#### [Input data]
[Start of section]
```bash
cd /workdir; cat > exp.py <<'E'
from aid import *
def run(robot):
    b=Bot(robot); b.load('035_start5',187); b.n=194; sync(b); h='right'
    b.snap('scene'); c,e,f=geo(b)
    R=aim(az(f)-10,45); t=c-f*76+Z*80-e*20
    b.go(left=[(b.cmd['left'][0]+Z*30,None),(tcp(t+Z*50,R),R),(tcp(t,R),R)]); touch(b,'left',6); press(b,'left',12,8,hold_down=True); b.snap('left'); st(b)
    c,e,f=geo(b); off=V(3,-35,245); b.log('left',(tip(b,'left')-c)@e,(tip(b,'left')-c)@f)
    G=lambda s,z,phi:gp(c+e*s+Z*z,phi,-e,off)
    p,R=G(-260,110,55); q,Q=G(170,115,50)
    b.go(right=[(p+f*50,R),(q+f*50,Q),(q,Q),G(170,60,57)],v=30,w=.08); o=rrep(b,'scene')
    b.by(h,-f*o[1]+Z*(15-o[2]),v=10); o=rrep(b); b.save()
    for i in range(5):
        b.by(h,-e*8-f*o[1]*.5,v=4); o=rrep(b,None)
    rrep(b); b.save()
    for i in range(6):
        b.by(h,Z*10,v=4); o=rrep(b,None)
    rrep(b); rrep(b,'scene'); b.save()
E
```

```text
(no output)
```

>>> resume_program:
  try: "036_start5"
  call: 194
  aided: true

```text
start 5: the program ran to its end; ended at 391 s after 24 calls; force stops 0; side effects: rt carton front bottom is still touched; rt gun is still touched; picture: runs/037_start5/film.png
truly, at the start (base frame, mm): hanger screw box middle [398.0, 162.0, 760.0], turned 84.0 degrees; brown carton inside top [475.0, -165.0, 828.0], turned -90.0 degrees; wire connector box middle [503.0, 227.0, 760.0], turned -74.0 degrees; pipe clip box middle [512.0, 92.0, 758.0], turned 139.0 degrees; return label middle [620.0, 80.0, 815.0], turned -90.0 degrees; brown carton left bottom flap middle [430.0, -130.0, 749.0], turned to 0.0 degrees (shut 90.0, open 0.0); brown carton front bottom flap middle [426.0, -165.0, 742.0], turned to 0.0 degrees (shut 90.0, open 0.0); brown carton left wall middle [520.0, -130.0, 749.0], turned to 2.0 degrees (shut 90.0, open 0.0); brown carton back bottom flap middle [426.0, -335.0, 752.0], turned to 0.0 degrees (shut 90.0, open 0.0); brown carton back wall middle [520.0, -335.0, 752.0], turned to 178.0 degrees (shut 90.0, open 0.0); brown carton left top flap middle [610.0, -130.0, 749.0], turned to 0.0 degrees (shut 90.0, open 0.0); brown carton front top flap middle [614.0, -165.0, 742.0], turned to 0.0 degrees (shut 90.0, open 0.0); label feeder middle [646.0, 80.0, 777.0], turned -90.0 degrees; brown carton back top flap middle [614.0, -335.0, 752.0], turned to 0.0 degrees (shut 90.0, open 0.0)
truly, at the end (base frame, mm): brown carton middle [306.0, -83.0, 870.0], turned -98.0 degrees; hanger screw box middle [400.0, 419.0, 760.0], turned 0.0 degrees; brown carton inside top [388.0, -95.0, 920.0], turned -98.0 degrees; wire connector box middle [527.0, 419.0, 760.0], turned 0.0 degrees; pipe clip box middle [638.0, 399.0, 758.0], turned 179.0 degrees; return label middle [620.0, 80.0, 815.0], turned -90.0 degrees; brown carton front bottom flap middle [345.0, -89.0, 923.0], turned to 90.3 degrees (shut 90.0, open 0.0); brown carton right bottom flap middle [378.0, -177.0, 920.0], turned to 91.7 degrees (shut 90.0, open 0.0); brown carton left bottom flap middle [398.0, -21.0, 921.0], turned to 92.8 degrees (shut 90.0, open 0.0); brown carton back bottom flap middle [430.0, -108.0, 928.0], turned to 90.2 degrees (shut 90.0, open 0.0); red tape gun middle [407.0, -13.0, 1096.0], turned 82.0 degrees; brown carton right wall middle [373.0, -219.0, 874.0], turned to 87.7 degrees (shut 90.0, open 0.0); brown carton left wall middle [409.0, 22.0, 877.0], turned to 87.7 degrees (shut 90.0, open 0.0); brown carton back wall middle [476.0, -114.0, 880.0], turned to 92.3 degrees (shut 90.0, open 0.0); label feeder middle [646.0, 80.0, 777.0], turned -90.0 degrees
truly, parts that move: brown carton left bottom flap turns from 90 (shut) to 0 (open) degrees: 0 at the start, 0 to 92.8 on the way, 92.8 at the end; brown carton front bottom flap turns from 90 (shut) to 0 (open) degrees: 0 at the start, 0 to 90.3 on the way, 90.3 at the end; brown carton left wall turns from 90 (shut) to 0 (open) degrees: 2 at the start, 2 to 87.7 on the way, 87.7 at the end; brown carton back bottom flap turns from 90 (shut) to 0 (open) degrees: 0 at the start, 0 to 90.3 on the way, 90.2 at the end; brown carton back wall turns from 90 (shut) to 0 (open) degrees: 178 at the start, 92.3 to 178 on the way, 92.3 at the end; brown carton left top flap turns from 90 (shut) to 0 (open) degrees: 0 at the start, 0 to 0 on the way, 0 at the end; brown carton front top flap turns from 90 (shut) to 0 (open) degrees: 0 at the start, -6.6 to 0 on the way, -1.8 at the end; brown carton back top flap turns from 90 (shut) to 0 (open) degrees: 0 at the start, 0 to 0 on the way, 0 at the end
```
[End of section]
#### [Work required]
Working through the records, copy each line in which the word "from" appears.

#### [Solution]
from aid import *
truly, parts that move: brown carton left bottom flap turns from 90 (shut) to 0 (open) degrees: 0 at the start, 0 to 92.8 on the way, 92.8 at the end; brown carton front bottom flap turns from 90 (shut) to 0 (open) degrees: 0 at the start, 0 to 90.3 on the way, 90.3 at the end; brown carton left wall turns from 90 (shut) to 0 (open) degrees: 2 at the start, 2 to 87.7 on the way, 87.7 at the end; brown carton back bottom flap turns from 90 (shut) to 0 (open) degrees: 0 at the start, 0 to 90.3 on the way, 90.2 at the end; brown carton back wall turns from 90 (shut) to 0 (open) degrees: 178 at the start, 92.3 to 178 on the way, 92.3 at the end; brown carton left top flap turns from 90 (shut) to 0 (open) degrees: 0 at the start, 0 to 0 on the way, 0 at the end; brown carton front top flap turns from 90 (shut) to 0 (open) degrees: 0 at the start, -6.6 to 0 on the way, -1.8 at the end; brown carton back top flap turns from 90 (shut) to 0 (open) degrees: 0 at the start, 0 to 0 on the way, 0 at the end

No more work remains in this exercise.